In 1987, Sozzani launched and edited the Italian edition of Elle. In 1989, she met American artist Kris Ruhs, beginning both a professional and personal relationship. In 1990, she founded the Galleria Carla Sozzani at 10 Corso Como in Milan. The gallery primarily focused on photography and published exhibition catalogues and books on the work of Walter Albini, Pierre Cardin, Rudi Gernreich, Paco Rabanne, as well as numerous photographers. She subsequently oversaw more than 250 exhibitions of photography and design, showcasing the works of artists such as Man Ray, Horst, Annie Leibovitz, Helmut Newton, David La Chapelle, Jean Prouvé, Marc Newson, Shiro Kuramata, Loretta Lux and Robert Polidori.

In 1991, Sozzani's gallery at 10 Corso Como was expanded to include a fashion and design store, a larger bookstore, a city garden café-restaurant, a hotel named Three Rooms, and a rooftop garden.

In 2001, Sozzani edited Talking to Myself with Yohji Yamamoto, which she co-published with Steidl.
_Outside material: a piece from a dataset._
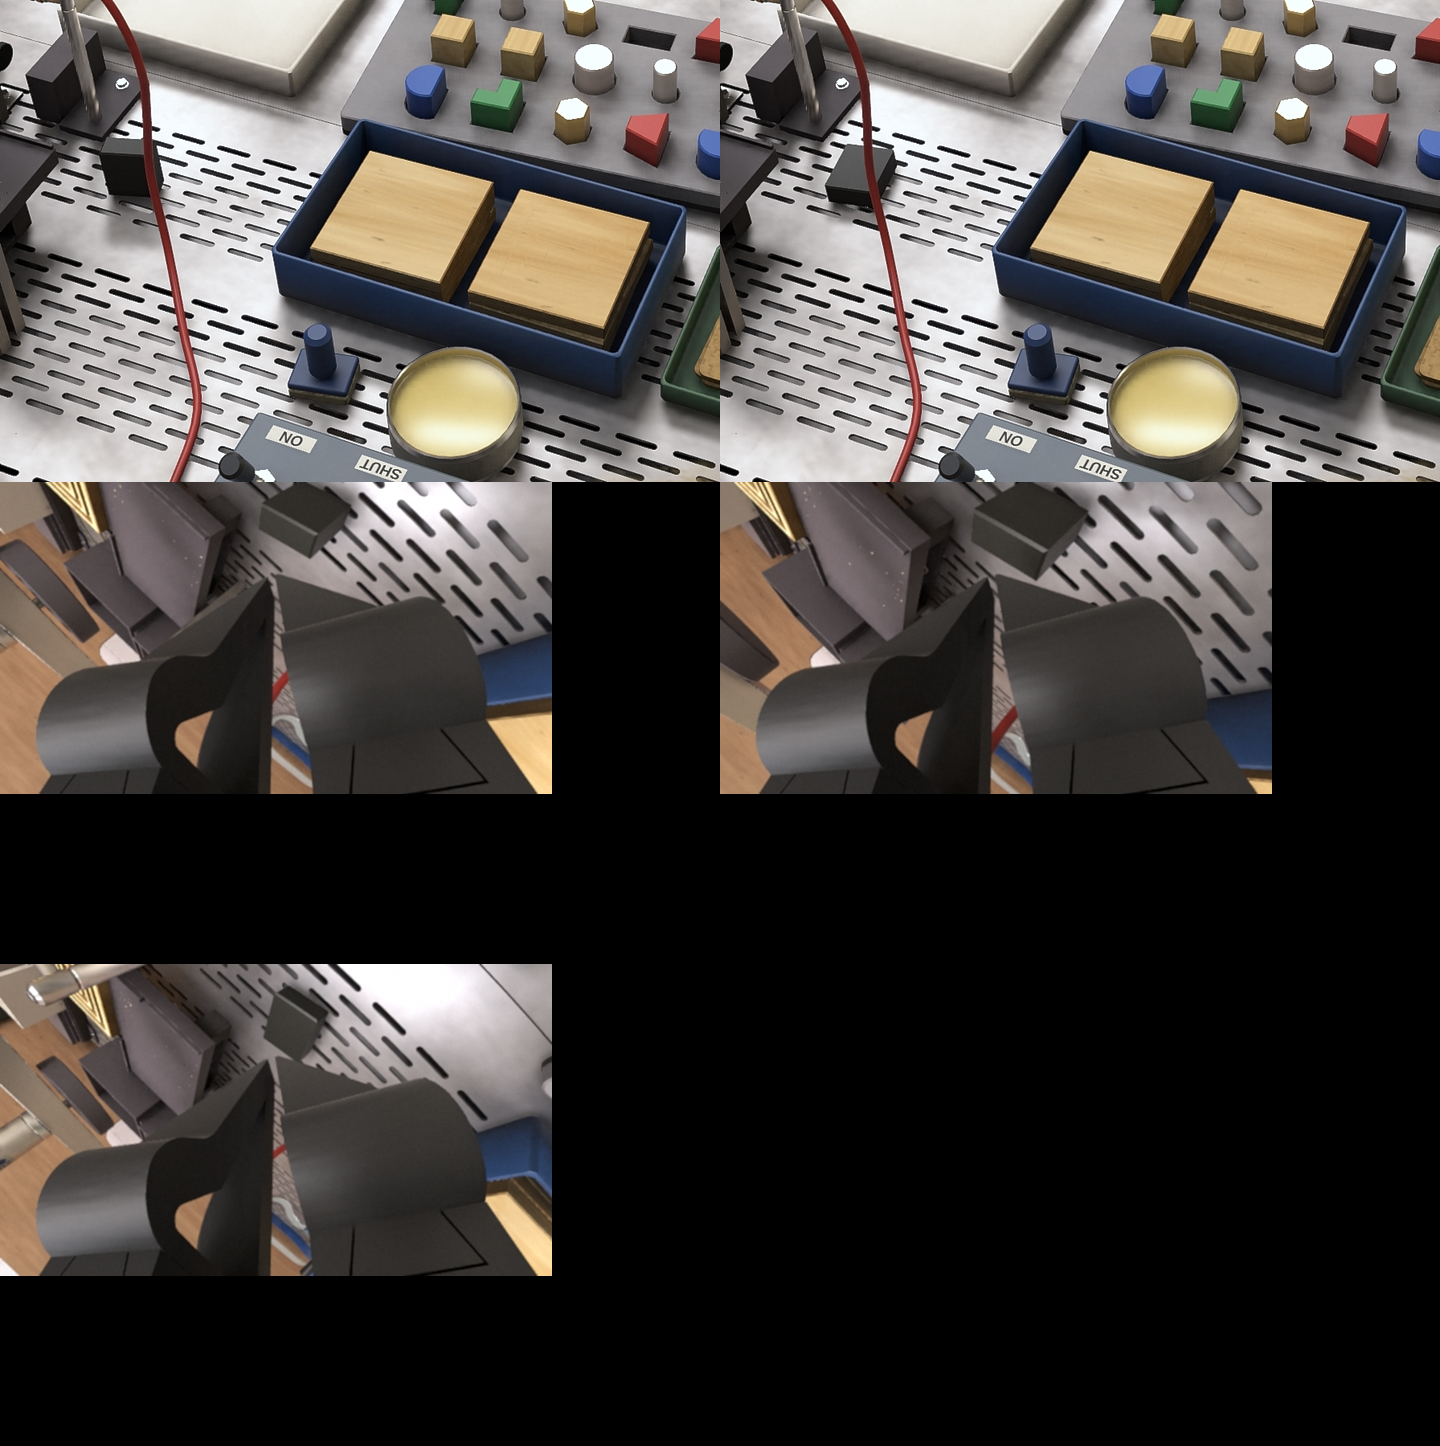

She also curated a photography exhibition at the Maison Européenne de la Photographie (MEP) in Paris. In 2002, she opened 10 Corso Como Comme des Garçons in Tokyo, a co-venture store with Rei Kawakubo. In 2008, in a joint venture with Samsung Group, she created 10 Corso Como in Seoul, a three-story location combining fashion, art, design, and cuisine, designed by Kris Ruhs. On 31 March 2012, 10 Corso Como opened its second location in Seoul, 10 Corso Como at Avenue L, also designed by Kris Ruhs.

In September 2013, Sozzani partnered with Trendy International Group to bring the 10 Corso Como concept to China. The new 10 Corso Como Shanghai opened in a freestanding glass building, featuring photography, fashion, design, music, cuisine, a pastry café, and an outdoor terrace surrounded by plants. In 2017, she established the Fondazione Sozzani, committed to advancing the quality and aesthetic depth of contemporary life by expanding knowledge of the history, execution, use, and presentation of both applied and fine arts. In the fall of 2018, she opened a branch of 10 Corso Como in New York at South Street Seaport, in collaboration with the Howard Hughes Corporation.